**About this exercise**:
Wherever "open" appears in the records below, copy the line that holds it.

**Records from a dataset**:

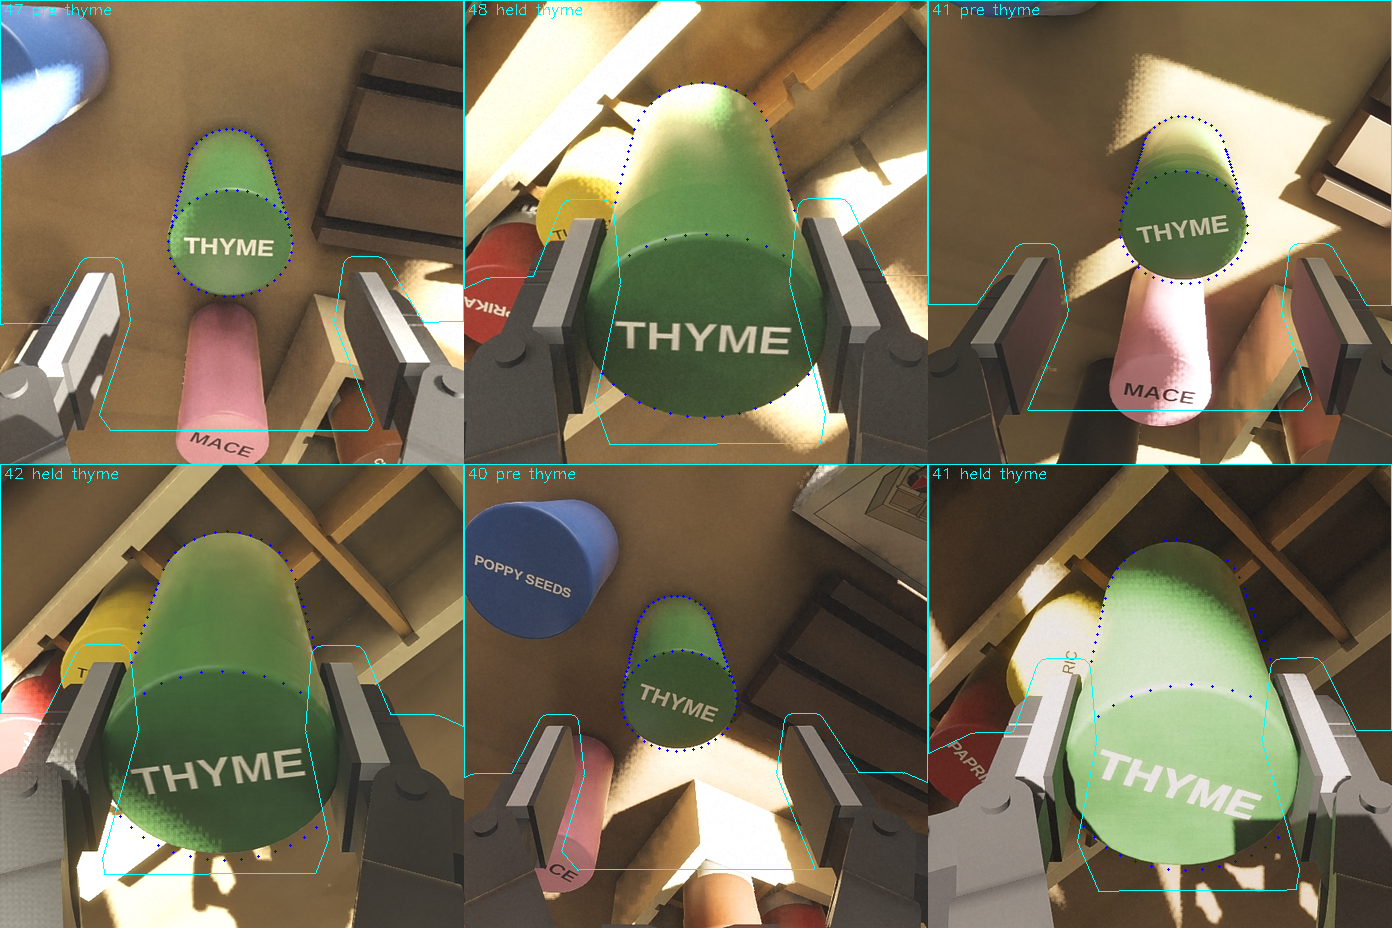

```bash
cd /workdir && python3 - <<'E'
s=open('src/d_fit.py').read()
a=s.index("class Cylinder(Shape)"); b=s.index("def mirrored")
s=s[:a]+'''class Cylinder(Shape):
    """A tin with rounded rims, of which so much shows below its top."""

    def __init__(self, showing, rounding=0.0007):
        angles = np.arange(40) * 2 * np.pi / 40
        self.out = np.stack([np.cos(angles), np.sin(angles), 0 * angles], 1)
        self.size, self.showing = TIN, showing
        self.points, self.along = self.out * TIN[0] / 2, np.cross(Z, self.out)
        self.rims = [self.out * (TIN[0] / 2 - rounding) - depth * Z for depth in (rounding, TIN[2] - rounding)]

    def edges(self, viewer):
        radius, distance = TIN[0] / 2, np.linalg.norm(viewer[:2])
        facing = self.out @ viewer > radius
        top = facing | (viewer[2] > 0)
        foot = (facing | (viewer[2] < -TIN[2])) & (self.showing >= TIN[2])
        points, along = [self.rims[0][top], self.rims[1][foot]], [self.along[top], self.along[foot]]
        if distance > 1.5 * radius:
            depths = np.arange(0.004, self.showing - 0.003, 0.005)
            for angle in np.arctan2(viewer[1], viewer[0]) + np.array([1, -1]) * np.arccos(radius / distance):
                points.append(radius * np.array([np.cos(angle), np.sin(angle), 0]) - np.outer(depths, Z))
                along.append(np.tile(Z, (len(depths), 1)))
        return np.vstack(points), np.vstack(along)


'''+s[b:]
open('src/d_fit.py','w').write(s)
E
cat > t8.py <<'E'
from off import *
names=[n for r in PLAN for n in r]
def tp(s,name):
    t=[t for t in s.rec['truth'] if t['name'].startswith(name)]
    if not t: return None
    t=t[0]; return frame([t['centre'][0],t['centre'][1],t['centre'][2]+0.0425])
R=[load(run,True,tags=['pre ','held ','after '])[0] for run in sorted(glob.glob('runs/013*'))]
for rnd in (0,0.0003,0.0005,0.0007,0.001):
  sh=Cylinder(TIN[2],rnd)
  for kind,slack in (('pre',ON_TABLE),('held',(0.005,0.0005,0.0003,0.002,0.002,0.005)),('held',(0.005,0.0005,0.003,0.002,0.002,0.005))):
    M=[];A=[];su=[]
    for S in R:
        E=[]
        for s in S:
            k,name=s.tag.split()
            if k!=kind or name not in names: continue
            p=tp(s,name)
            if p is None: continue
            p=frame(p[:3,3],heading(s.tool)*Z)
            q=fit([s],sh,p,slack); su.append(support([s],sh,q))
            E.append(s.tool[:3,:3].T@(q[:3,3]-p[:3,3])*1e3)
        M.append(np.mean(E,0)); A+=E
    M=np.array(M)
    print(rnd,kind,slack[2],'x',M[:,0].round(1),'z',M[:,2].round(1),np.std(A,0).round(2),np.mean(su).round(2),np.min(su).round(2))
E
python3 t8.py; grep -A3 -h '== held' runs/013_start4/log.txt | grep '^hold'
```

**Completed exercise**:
s=open('src/d_fit.py').read()
open('src/d_fit.py','w').write(s)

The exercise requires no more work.